Так она сказала, чтобы оправдать свой поцелуй, а я засмущался, ушел в себя, покраснел, совсем некстати пролепетал: "Спасибо!" Она засмеялась, играючи своими колдовскими глазами, и тихо совсем произнесла:
- Какой же ты, Гарик, еще ребенок!
Когда мы расстались, я шел по Владивостоку и нес Зоськин поцелуй. От Мальцевской переправы до общаги и сторонился встречных людей, чтобы они меня не задели и чтобы мои губы не выронили Зоськино дыхание. Понятное дело, губы у меня были крепко сжаты.
Ничего эротического у нас не было. Только клятвы и поцелуи.
Я боялся, что Зоська встретит красивого молодого человека, влюбится в него и придет на последнее свидание с явным намерением бросить меня.
- Не бросай меня, Зося Марчевская!
- Какой же ты глупый!
- Это у меня получается непроизвольно. Так не бросишь?
- Кто его знает.
У меня тогда была одна зловредная болезнь - фантазирование.
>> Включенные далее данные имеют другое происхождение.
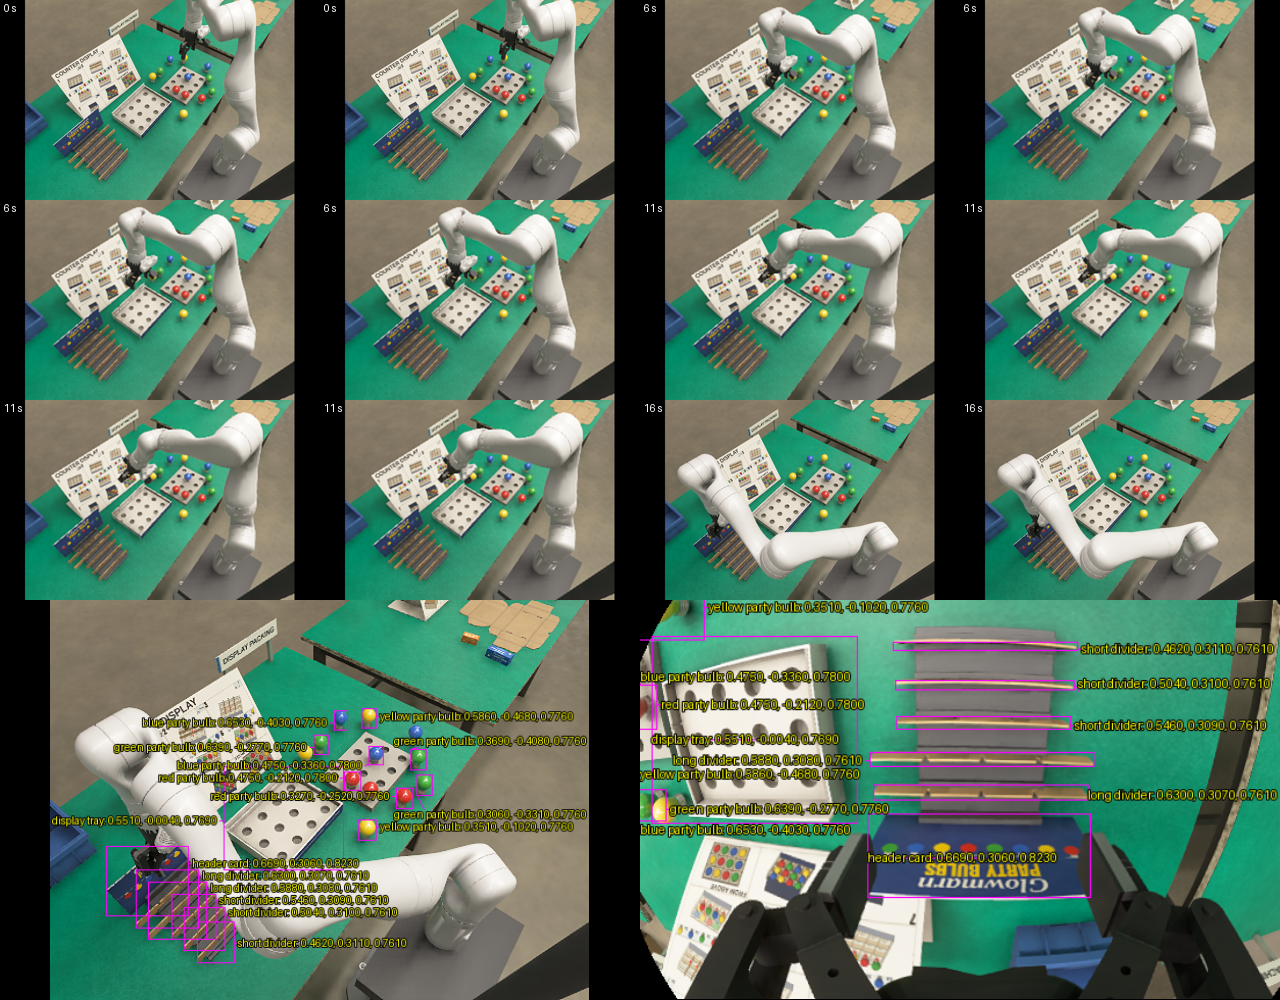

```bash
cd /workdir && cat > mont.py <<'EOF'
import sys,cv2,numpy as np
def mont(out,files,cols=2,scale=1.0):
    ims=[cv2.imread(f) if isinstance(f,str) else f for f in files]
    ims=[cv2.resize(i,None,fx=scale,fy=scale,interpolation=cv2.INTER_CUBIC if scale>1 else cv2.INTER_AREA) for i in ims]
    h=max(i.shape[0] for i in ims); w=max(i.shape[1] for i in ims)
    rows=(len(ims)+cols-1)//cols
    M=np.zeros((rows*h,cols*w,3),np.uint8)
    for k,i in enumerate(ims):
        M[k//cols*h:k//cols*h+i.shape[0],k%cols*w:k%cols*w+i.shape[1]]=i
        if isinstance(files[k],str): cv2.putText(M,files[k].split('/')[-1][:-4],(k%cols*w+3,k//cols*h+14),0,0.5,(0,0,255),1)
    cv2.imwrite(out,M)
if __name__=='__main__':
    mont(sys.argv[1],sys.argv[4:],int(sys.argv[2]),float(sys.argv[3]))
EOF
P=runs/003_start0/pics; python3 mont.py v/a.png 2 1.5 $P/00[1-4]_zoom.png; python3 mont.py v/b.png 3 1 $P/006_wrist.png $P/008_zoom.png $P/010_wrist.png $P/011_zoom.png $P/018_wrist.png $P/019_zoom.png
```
В моей голове кружилось не сто фантазий, а в десять раз больше. Даже перед Зосей я не мог удержаться.
Из-за моих фантазий мы в конце концов расстались. Потому что Зося не могла терпеть трепачей-фантазеров, а я был именно таким. Я бы на ее месте поступил точно также. А еще виноватым оказался мой бывший друг Генка Колосов. Он наговорил обо мне много несуразностей, но мои оправдания не помогли, ведь я тогда не знал, что женщин следует слушать и не перебивать, а я перебивал Зосю, а она злилась и было уже понятно, что я ей не нужен. И тогда она сказала зло и резко:
- У меня есть другой!
Я опешил, а она повторила:
- У меня есть другой!
И только сейчас я понимаю, что никого у нее не было. Даже меня.